Parcs & Réserves – Volume 66 – Fascicule 2 – 2011

Le rotin au Laos - REDD + RDC - Restauration des pelouses calcaires

Sommaire

Page 3 – Éditorial – par W. Delvingt
Page 4 – Évaluation du succès reproducteur de l’hélianthème jaune et de la petite pimprenelle comme indicateurs de la restauration de pelouses calcicoles. – par M. Harze, J. Piqueray, G. Mahy, J.-P. Bizoux
Page 12 – Appuyer une filière rotin certifiée au Laos, pour une gestion durable des forêts villageoises. – par T. Ledecq
Page 23 – REDD+ en République Démocratique du Congo. – par F. Hellin
Page 27 – Charles Verstraeten nous a quittés

À découvrir dans ce numéro

Les pelouses calcicoles peuvent renaître

Face à une fragmentation brutale (perte de 90% des surfaces), la restauration de ces joyaux de biodiversité en Belgique porte ses fruits. L’étude de deux plantes révèle que les espèces recolonisent activement les zones restaurées, avec un succès reproducteur parfois même supérieur à celui des pelouses anciennes. Cette renaissance démontre que la création d’un réseau écologique et une gestion adaptée (pâturage, ouverture du milieu) peuvent inverser le déclin. Un espoir concret pour sauver ces habitats uniques.

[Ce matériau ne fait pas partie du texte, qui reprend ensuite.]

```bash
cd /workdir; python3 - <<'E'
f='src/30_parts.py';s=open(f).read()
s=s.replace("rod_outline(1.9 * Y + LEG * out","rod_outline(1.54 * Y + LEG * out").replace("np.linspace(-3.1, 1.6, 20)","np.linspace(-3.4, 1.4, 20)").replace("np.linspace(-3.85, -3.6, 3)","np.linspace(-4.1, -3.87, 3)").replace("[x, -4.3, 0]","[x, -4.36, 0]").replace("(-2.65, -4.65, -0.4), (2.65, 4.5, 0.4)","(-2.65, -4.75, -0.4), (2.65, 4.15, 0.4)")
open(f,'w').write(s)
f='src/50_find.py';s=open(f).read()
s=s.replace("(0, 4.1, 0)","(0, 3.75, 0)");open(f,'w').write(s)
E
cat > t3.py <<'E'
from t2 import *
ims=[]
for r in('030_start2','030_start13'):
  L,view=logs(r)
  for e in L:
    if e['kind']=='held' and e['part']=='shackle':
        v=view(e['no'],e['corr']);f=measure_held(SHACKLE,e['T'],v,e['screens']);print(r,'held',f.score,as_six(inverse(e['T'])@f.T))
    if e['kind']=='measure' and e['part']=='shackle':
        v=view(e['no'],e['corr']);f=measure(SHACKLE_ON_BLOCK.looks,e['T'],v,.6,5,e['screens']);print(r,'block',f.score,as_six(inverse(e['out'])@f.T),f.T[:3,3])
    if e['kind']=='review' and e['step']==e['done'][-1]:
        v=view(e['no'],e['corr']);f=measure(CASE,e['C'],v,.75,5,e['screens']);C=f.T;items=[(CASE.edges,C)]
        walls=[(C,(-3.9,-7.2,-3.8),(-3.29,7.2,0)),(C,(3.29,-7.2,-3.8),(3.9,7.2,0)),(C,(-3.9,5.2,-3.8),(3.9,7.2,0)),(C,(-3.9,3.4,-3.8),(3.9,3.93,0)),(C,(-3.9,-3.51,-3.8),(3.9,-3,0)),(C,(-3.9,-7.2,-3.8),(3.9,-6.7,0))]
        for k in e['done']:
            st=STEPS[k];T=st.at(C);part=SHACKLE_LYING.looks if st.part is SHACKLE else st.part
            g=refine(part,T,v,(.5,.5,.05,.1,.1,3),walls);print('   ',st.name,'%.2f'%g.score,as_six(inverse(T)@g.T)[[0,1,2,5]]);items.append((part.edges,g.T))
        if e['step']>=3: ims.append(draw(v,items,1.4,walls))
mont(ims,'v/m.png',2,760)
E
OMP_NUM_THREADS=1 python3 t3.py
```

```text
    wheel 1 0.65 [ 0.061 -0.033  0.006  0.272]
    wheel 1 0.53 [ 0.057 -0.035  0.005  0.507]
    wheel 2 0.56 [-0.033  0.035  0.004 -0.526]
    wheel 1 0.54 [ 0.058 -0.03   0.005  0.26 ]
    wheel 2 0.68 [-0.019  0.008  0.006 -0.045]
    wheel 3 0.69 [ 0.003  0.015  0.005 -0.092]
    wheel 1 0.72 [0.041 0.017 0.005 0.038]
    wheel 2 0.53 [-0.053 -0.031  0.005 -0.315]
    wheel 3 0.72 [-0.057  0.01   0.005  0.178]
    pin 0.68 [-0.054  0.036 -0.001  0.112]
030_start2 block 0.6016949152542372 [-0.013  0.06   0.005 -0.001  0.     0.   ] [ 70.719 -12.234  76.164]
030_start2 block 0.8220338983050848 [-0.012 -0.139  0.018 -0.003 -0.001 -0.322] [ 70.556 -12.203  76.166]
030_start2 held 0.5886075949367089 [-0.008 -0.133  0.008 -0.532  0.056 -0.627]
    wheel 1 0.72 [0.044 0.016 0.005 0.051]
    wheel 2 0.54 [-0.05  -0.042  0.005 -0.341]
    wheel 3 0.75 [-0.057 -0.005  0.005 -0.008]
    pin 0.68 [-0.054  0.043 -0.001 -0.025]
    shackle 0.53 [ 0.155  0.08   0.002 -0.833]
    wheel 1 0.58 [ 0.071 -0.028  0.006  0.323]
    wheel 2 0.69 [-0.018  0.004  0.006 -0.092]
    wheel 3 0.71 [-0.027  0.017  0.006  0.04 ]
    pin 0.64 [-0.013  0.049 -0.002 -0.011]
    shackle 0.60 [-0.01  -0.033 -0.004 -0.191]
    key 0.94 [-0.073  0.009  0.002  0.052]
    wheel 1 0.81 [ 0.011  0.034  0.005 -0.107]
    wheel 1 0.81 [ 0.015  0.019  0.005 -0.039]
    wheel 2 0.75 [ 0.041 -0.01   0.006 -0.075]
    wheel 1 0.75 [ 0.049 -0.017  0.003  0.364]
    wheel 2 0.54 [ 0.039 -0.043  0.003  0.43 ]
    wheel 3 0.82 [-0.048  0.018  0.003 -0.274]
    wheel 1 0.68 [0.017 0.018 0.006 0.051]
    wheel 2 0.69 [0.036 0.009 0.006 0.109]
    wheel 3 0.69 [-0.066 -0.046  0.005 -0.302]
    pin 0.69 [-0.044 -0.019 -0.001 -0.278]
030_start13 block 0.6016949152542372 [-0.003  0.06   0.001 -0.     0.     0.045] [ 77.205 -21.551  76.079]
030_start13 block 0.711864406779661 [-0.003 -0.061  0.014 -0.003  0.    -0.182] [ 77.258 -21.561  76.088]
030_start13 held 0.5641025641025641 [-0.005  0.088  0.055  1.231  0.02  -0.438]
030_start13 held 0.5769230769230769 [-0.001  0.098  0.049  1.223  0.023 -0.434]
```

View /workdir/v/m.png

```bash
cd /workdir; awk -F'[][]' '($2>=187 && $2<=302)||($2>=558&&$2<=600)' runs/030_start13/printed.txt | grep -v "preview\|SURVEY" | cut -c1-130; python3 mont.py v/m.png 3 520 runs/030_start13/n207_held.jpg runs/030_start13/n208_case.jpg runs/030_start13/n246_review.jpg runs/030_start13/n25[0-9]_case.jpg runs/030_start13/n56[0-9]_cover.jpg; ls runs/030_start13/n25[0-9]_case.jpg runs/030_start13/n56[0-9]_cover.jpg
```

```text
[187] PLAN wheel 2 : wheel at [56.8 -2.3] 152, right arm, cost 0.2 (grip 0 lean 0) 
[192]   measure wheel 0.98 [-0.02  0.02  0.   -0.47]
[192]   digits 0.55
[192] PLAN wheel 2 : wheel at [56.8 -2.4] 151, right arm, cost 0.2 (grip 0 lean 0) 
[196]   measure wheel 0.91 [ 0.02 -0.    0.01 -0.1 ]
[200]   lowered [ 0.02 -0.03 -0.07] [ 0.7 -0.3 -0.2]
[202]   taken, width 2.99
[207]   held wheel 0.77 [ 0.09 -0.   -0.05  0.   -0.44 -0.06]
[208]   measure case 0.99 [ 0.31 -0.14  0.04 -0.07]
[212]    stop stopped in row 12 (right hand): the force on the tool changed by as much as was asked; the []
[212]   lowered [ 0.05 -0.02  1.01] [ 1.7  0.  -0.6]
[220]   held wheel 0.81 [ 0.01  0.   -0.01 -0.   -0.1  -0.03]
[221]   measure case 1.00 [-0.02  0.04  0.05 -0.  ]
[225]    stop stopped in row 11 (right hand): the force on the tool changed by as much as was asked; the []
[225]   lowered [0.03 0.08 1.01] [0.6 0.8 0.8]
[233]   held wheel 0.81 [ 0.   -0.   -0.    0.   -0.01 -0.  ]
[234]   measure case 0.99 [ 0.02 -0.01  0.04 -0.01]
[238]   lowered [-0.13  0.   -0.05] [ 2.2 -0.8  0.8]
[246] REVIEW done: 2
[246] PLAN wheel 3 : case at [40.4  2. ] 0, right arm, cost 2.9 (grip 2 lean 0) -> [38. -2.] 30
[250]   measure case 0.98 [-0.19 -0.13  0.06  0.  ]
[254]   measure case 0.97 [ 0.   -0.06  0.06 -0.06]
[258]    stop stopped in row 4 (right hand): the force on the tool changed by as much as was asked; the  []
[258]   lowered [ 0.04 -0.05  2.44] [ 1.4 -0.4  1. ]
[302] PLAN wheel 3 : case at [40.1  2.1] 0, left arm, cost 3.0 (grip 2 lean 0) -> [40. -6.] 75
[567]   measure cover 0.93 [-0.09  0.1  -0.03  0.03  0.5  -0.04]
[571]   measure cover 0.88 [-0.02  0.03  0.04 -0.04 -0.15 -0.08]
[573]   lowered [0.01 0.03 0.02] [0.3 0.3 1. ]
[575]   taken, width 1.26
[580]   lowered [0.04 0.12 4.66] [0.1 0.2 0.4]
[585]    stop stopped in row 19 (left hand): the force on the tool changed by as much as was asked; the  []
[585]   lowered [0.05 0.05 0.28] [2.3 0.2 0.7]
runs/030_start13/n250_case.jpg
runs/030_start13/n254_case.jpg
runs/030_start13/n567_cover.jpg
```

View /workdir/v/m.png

La première certification FSC pour le rotin : un modèle qui émerge au Laos

Face au déclin des forêts et à la surexploitation anarchique du rotin, un projet pilote au Laos démontre qu’une filière durable et certifiée est possible. En formant des groupements villageois et en établissant des plans de gestion participatifs basés sur des inventaires, le projet a permis aux communautés de valoriser leur ressource, de mieux la vendre et d’envisager la première certification FSC mondiale pour le rotin. Cette approche intégrée, qui lie conservation des forêts, revenus locaux et exigences du marché, prouve qu’il est possible de concilier exploitation économique et préservation des écosystèmes. Elle offre un modèle reproductible pour d’autres PFNL (Produits Forestiers non ligneux) dans la région.

REDD+ en RDC : un mécanisme prometteur mais mal calibré

Le mécanisme REDD+ (Réduction des Émissions dues à la Déforestation et à la Dégradation des forêts) vise à rémunérer les pays tropicaux pour préserver leurs forêts. En RDC, qui abrite 60% des forêts du Bassin du Congo, il représente un espoir climatique et financier. Mais sur le terrain, dans la Réserve de Luki, une réalité s’impose : les communautés tirent 75% de leurs revenus de l’agriculture et de la forêt. Les projets de compensation, comme déplacer les paysans, sont socialement injustes et économiquement irréalistes. Pour que REDD+ ne reste pas une coquille vide, il doit dépasser sa logique purement carbone et devenir un levier de développement rural, transformant les pratiques agricoles et garantissant des revenus durables. Sinon, ce sont les populations qui paieront le prix d’une conservation mal conçue.

Hommage à Charles Verstraeten : un discret géant de la conservation

Entomologiste réputé, ingénieur des Eaux et Forêts et Secrétaire général d’Ardenne & Gaume pendant 15 ans, Charles Verstraeten a dédié sa vie à l’étude et à la protection de la nature, notamment par la gestion de réserves comme Furfooz. Homme modeste mais d’une efficacité remarquable, son héritage perdure : la réserve du Tienne Delvaux porte désormais son nom. Un gardien passionné nous a quittés, laissant une empreinte durable sur les paysages et les esprits.